DIGITAL LIBRARY
ENCOURAGING COURSE DESIGNER ENGAGEMENT WITH DATA ANALYSIS METHODS IN VIRTUAL LEARNING ENVIRONMENTS
1 Lincoln College (UNITED KINGDOM)
2 University of Lincoln (UNITED KINGDOM)
About this paper:
Appears in: ICERI2022 Proceedings
Publication year: 2022
Pages: 110-117
ISBN: 978-84-09-45476-1
ISSN: 2340-1095
doi: 10.21125/iceri.2022.0053
Conference name: 15th annual International Conference of Education, Research and Innovation
Dates: 7-9 November, 2022
Location: Seville, Spain
Abstract:
Virtual learning environments (VLEs) provide a fundamental contribution to modern pedagogy in education; they contain student usage data that has potential to inform and improve this pedagogy. In earlier research the authors explored how the development of data mining and log analysis systems for the Moodle virtual learning environment might improve students’ course engagement. They proposed that a student will complete missed tasks sooner if their utilisation of the VLE is automatically tracked and electronic prompts are sent when VLE activities are missed. In this paper the authors extend their research to explore how the development of data mining and log analysis systems for the Moodle virtual learning environment might encourage course designers’ future engagement with data analysis methods for the evaluation of course resources.

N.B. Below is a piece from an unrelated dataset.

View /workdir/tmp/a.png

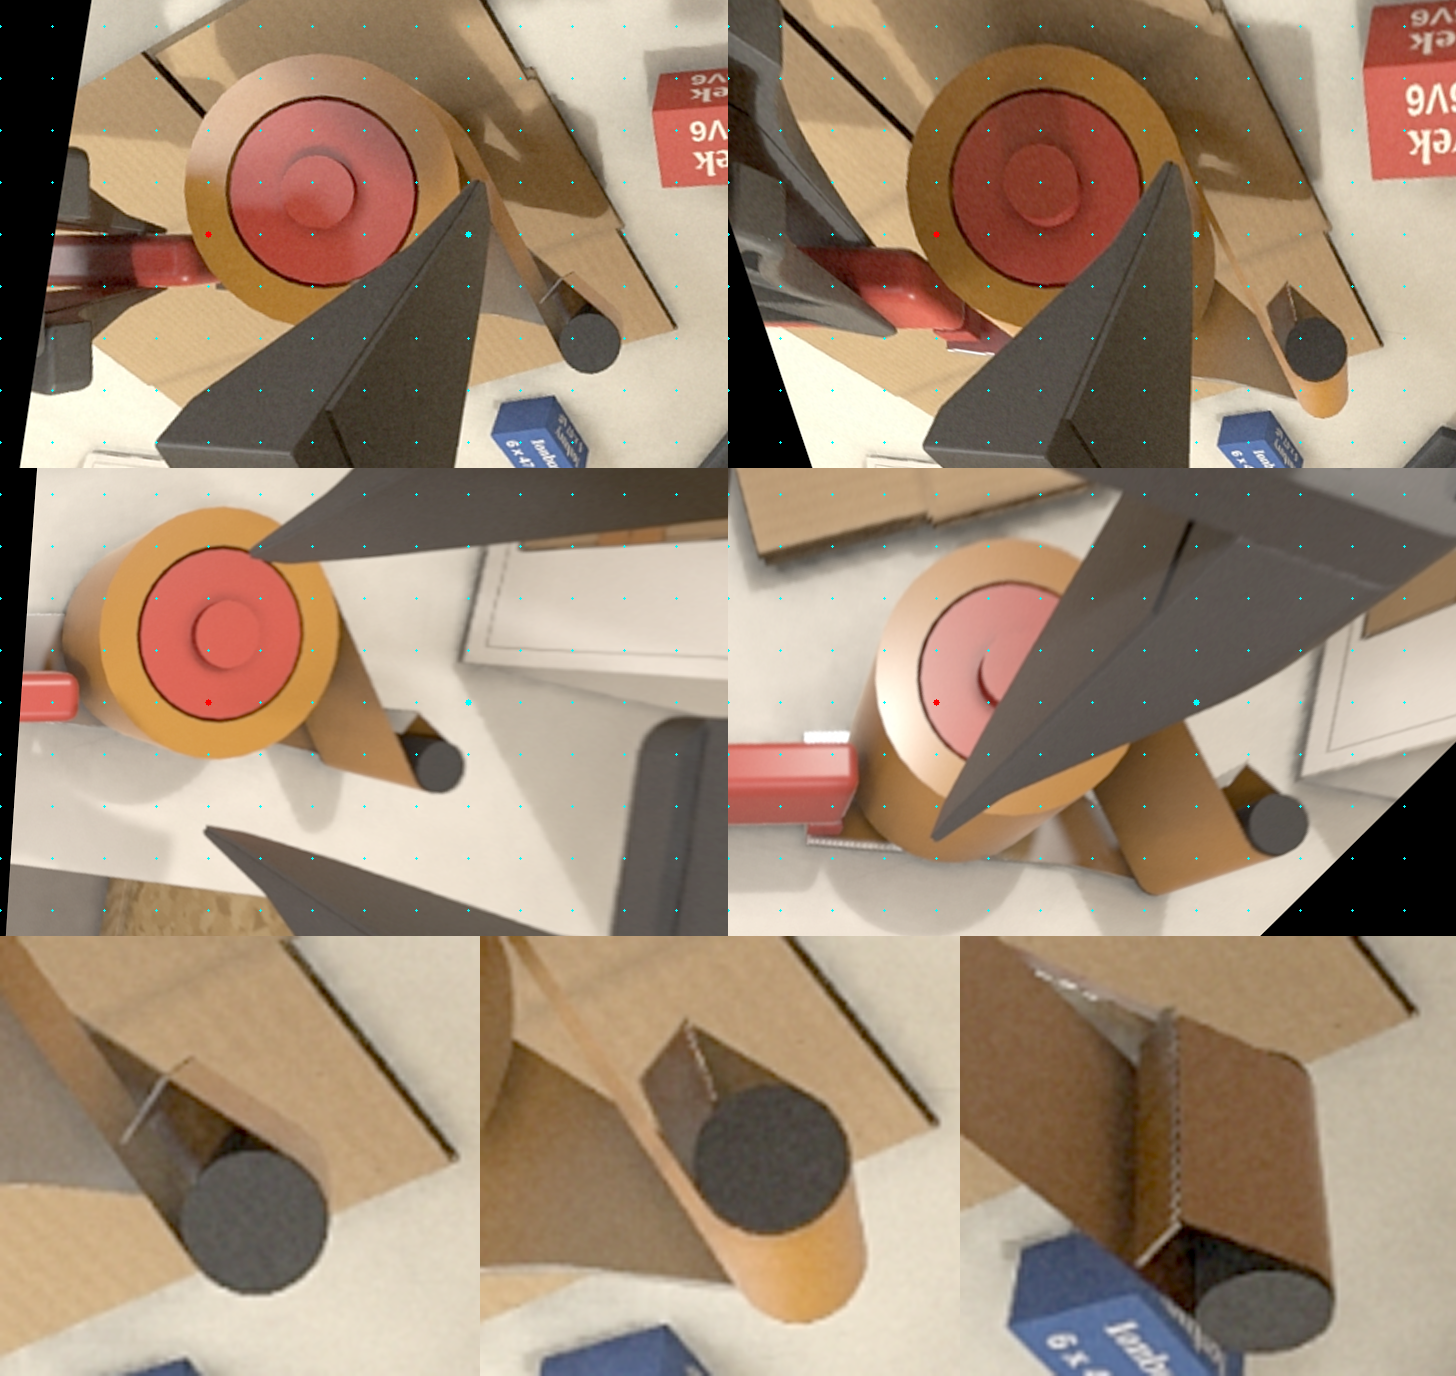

The paper hypothesises that presenting a simple-to-use data mining and visualisation tool to course designers increases their future acceptance of data mining technology for informing course design with a longer-term intent and that this will improve the quality of the online learning experience ultimately improving student engagement. Exploring the hypothesis required the development of MooLog – a tool that extracts and presents summative information on VLE course utilisation. To ascertain if the acceptance of data mining for course evaluation could be improved, surveys were used before and after a demonstration of MooLog to a group of course designers. The pre-demonstration survey assessed existing planning and evaluation processes. The post-demonstration survey collected evaluations of the relevance of the information provided by MooLog and the likelihood of the software being used to evaluate course effectiveness. The results of the study established that many designers currently do not use data analysis as a method of informing course improvement and there was evidence to suggest the MooLog demonstration significantly increased acceptance of the potential of data mining. The findings within the thesis show that educational data-mining has the potential to improve the quality of VLE mediated education; it identifies opportunities to raise course designers’ acceptance of data mining to improve the validity and quality of course evaluation.
Keywords:
Virtual Learning Environments, Course Design, Higher Education, Social Networks.